Makin sore pengunjung makin banyak. Saya melihat dua rombongan anak sekolah masih berseragam sekolah. Turun dari kendaraan, pakai jilbab, anak-anak itu berlari bersama ke pantai. Byurrr!!! Langsung mencebur badan ke laut. Semuanya gembira. Di sisi lain, sekitar 15 remaja putri SMA main-main pasir, 'memaksa' salah satu temannya yang rupanya enggan mandi, untuk segera berbasah-basah ria. Suasana pun heboh.

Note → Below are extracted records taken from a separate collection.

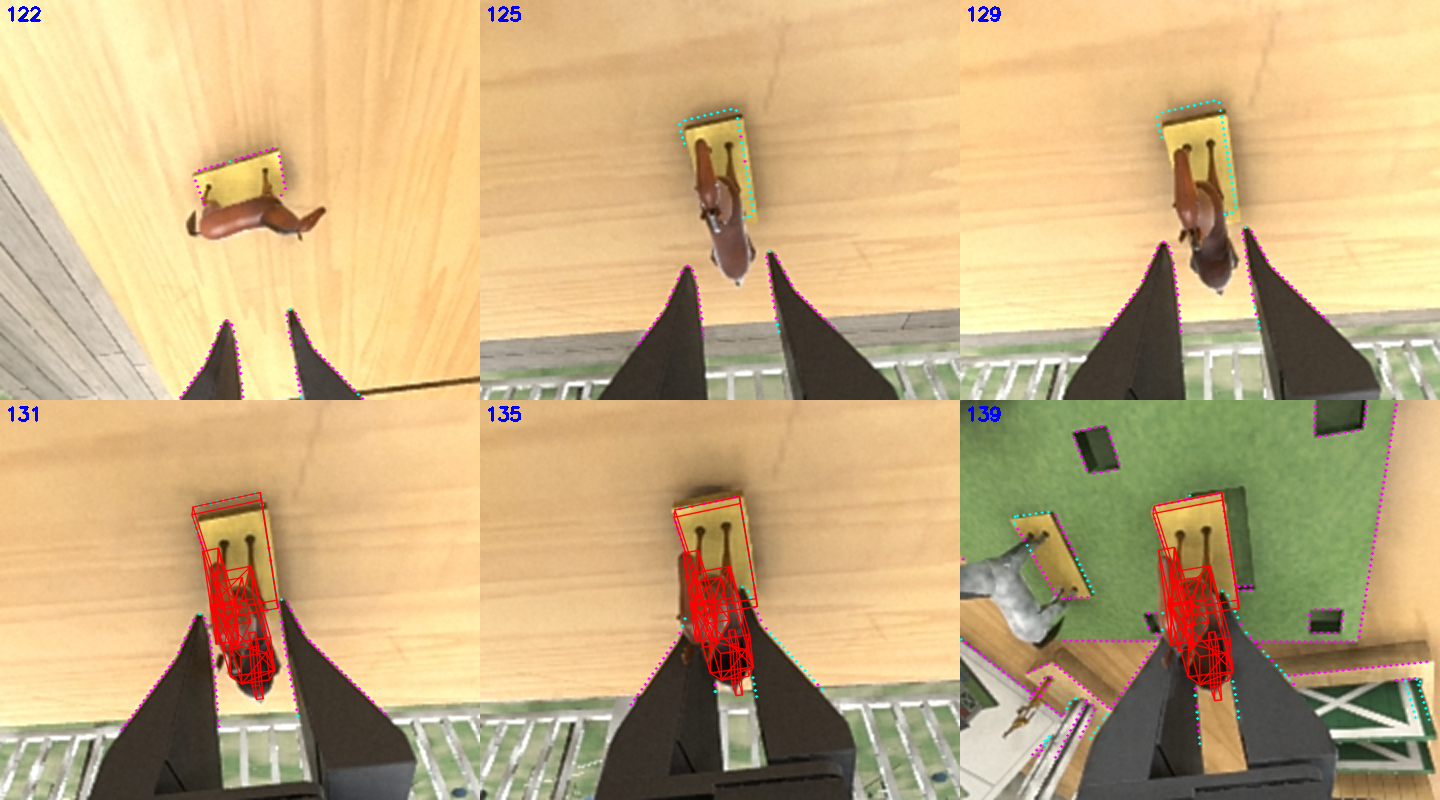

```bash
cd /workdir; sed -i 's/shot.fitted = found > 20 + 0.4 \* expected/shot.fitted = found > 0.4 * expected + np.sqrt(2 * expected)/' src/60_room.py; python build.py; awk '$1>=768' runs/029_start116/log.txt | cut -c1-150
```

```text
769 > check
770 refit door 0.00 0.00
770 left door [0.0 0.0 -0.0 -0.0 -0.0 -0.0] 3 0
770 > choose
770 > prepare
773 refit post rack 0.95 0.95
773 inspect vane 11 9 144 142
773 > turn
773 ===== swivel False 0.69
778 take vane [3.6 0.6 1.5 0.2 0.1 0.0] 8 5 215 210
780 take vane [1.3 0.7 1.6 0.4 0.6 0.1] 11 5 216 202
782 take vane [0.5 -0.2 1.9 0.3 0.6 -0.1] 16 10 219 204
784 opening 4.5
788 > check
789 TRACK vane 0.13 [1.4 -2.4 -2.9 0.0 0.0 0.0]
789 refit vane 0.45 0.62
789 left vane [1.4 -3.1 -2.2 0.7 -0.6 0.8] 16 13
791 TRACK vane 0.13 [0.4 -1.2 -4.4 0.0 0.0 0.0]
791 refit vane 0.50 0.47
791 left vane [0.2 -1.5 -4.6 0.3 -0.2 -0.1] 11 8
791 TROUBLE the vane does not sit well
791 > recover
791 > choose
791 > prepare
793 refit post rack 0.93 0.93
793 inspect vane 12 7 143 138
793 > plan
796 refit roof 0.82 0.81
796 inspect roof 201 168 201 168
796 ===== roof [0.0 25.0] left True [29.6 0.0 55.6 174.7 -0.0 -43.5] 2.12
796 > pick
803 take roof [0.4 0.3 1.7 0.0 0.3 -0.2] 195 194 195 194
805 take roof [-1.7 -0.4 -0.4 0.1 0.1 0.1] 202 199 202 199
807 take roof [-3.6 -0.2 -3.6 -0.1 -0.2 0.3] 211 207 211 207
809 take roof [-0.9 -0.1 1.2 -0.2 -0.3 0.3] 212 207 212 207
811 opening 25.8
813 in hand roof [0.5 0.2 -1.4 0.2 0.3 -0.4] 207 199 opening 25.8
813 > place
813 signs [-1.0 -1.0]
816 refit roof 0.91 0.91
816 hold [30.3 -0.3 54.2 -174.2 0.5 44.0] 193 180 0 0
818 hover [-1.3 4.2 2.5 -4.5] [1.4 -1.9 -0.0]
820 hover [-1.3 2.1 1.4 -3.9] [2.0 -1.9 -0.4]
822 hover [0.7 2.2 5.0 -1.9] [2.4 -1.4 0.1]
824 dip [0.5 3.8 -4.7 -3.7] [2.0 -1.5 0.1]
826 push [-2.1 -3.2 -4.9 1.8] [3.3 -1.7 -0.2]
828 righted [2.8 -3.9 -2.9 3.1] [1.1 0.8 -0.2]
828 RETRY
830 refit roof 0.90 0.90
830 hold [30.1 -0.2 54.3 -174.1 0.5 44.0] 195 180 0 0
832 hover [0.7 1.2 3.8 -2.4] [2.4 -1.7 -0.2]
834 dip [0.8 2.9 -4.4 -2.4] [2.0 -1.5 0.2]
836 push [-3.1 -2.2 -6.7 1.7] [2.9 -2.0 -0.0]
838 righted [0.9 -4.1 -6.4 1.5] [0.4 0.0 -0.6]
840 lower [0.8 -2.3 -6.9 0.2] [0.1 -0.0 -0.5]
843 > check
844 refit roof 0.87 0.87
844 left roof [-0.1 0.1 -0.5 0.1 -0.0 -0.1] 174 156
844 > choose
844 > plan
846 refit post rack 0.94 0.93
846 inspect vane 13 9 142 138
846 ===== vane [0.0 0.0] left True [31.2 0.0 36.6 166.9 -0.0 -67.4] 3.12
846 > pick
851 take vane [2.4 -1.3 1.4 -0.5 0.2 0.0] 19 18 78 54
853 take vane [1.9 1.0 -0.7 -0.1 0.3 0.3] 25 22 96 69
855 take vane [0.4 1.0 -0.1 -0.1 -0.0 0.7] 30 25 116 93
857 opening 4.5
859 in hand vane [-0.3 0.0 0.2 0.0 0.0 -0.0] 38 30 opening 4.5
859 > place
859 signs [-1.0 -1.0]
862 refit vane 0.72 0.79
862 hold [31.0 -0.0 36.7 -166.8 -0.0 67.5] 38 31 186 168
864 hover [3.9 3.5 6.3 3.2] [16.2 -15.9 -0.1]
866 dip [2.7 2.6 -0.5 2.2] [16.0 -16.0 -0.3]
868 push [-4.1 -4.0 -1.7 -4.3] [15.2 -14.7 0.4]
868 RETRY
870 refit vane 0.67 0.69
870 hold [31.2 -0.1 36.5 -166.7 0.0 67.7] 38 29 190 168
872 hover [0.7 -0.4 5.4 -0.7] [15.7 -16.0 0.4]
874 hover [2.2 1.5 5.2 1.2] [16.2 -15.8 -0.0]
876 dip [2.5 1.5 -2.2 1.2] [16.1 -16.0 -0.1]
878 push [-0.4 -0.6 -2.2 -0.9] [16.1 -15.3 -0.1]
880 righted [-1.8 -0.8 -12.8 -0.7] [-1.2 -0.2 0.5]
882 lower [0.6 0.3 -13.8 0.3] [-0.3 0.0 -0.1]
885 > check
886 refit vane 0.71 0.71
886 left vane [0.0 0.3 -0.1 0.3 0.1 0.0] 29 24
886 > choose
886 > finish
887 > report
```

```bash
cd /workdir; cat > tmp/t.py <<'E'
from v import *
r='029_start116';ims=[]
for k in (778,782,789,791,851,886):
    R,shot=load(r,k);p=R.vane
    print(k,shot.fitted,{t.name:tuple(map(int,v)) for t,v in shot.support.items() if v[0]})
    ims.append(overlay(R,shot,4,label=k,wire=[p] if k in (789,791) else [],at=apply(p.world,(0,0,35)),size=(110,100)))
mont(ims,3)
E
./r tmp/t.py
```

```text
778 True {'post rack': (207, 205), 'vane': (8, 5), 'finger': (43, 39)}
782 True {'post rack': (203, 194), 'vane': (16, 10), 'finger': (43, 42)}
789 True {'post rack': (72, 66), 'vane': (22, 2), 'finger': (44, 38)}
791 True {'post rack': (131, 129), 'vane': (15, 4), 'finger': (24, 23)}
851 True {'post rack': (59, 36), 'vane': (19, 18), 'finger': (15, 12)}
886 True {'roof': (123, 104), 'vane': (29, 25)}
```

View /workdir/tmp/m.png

"Pokoknya, kalau hari Sabtu, Ahad, tanggal merah, selalu ramai," tambah Eni Mafula seraya menyerahkan kelapa muda yang saya pesan. "Sering-seringlah ke sini, Bang," kata istri Ahmad Sonhaji ini, ramah.

Yang jelas, objek wisata Pantai Dalegan ini tidak punya fasilitas penginapan atau akomodasi. Naga-naganya tak bakal ada. Mau nginap, ya, harus ke Gresik. Kenapa?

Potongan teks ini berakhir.